Again New Munich was shaken to its foundations by another startling episode in the chronicles of the Leitzels—the resurrection, as it were, of their New Mennonite step-mother, who took up her residence in a pretty little old stone house a few doors from Daniel's gaudy mansion; the most expensive location in the town, with the trained nurse, who had taken care of Mrs. Danny Leitzel when the twins were born, established in charge of the old woman's cozy small home, as her companion and housekeeper.
"What would we do without you Leitzels to keep us interested, not to say excited?" Mrs. Ocksreider remarked to Margaret one day when she met her on the street. "I never knew they had a step-mother."
"She has always lived out in the country at their old home," said Margaret, "but we all thought she ought to be nearer to us now that she is getting so feeble and helpless; so we brought her in town."
"You mean you brought her in?"
"Mr. Leitzel and I, of course."
"Did she tell you I had called on her?" Mrs. Ocksreider inquired rather defiantly, not wholly free from an uncomfortable sense of embarrassment at the blatant curiosity that had taken her there.

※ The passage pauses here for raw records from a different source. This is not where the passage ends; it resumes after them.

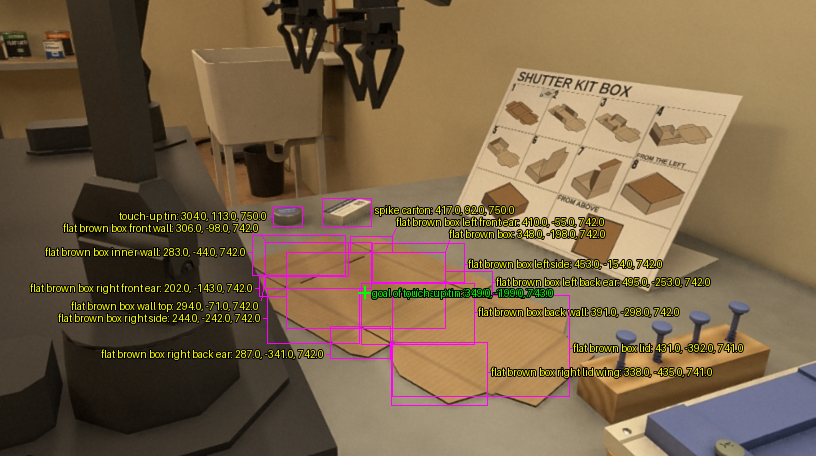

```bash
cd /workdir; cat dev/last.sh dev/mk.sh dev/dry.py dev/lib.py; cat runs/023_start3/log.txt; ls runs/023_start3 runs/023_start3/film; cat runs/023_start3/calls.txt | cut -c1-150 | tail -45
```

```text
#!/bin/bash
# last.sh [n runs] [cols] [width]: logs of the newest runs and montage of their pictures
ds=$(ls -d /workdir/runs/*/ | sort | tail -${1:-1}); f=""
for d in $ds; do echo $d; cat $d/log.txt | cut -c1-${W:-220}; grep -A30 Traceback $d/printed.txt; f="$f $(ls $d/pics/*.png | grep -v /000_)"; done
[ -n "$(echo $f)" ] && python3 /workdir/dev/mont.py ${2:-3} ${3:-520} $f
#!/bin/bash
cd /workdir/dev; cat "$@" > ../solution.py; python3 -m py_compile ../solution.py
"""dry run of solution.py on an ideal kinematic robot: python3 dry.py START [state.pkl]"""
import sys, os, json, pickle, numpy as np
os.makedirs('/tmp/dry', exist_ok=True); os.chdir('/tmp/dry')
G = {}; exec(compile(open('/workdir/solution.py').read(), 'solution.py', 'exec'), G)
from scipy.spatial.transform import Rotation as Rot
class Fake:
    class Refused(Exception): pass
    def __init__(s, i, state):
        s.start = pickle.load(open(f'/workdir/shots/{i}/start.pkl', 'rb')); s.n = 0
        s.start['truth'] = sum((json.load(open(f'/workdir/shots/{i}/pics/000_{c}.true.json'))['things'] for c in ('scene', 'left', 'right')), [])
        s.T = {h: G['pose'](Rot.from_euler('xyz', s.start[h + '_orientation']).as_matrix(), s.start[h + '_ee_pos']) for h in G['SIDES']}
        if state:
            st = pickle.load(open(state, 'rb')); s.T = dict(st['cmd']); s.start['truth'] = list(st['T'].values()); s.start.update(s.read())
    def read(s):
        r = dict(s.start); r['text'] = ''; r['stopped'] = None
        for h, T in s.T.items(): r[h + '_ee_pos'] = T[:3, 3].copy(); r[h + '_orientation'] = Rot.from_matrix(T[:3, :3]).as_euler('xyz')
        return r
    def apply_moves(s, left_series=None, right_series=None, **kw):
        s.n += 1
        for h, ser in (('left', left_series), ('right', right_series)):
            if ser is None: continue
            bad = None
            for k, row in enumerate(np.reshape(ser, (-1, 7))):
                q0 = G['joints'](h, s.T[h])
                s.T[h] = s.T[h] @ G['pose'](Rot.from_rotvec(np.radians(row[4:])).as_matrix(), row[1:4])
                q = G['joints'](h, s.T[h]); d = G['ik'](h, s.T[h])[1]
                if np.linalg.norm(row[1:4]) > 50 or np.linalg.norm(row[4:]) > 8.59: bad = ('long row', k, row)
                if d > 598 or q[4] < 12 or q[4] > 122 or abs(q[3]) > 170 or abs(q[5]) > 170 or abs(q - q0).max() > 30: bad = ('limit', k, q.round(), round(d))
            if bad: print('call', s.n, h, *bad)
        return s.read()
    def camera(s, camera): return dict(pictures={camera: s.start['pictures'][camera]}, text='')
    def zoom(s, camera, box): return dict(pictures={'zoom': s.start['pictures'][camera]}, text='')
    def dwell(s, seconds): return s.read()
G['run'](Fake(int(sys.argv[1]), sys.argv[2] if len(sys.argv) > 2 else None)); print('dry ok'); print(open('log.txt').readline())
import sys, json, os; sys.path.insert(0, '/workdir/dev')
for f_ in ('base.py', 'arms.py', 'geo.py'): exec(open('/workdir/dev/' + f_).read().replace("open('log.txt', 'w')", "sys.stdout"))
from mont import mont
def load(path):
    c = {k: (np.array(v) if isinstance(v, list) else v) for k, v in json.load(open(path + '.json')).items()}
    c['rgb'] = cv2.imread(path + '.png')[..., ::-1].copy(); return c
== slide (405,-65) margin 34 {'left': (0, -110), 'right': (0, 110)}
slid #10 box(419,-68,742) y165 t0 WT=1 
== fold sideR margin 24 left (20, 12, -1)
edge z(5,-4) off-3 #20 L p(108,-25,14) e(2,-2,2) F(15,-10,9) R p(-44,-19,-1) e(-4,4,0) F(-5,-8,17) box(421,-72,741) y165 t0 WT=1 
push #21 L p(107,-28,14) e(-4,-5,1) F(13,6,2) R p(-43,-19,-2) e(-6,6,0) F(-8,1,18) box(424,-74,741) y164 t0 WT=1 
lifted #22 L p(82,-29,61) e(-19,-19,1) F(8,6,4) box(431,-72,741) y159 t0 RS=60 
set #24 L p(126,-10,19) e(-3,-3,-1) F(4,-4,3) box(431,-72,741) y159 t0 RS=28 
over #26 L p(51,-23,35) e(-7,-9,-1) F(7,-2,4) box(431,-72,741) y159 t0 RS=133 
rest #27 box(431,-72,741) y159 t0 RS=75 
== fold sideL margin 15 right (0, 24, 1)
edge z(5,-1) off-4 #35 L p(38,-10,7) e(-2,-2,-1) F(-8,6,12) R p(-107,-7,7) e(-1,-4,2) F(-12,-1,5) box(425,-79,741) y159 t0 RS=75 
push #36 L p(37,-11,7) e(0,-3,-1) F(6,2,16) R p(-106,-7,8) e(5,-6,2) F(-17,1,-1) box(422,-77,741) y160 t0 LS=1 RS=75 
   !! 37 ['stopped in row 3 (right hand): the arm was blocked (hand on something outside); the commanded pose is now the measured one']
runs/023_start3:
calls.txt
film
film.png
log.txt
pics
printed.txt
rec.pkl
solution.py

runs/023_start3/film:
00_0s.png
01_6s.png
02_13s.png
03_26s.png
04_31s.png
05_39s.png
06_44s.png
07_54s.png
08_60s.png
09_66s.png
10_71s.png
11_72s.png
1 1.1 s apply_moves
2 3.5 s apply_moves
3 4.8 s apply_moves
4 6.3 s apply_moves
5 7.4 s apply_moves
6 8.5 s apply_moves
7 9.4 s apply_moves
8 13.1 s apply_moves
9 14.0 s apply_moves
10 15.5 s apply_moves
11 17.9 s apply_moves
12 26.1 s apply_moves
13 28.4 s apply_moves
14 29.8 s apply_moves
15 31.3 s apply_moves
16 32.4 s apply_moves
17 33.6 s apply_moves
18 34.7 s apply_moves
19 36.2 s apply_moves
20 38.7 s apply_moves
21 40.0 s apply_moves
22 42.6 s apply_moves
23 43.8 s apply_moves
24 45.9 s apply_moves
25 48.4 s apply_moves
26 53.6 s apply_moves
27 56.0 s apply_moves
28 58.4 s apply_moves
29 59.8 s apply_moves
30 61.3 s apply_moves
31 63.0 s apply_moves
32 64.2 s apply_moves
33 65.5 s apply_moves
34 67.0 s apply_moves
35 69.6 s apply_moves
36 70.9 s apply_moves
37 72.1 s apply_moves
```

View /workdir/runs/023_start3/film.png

"No, but I saw your card there with a number of others," said Margaret.
"You are with the old lady a great deal, aren't you? It is so nice of you!"
"I am very fond of Mrs. Leitzel," Margaret replied.
"Well, she is a dear," said Mrs. Ocksreider heartily; "one of the sweetest little women I ever met. How prettily and cozily you have fixed up her house! She told me you had done it all!"
"I did enjoy getting her settled near me," Margaret smiled. "She's the greatest comfort and blessing to me—to any one who has the good fortune to come into contact with her. I have known few people in my life so guileless, so kindly disposed toward every one! The world needs more of such souls, doesn't it, as a little leaven in the hardness and sordidness all about us?"
"Indeed we do!" Mrs. Ocksreider piously agreed. "And the dear old lady is equally fond of you, my dear," she assured Margaret, patting her arm. "She seems so grateful to you," she added, putting out a feeler.
"Yes?" said Margaret noncommittally.
"I see Miss Jennie and Miss Sadie going in to see her very often, too," said Mrs. Ocksreider tentatively.
"Oh, yes, every day. They are very attentive to their mother," Margaret replied quite soberly.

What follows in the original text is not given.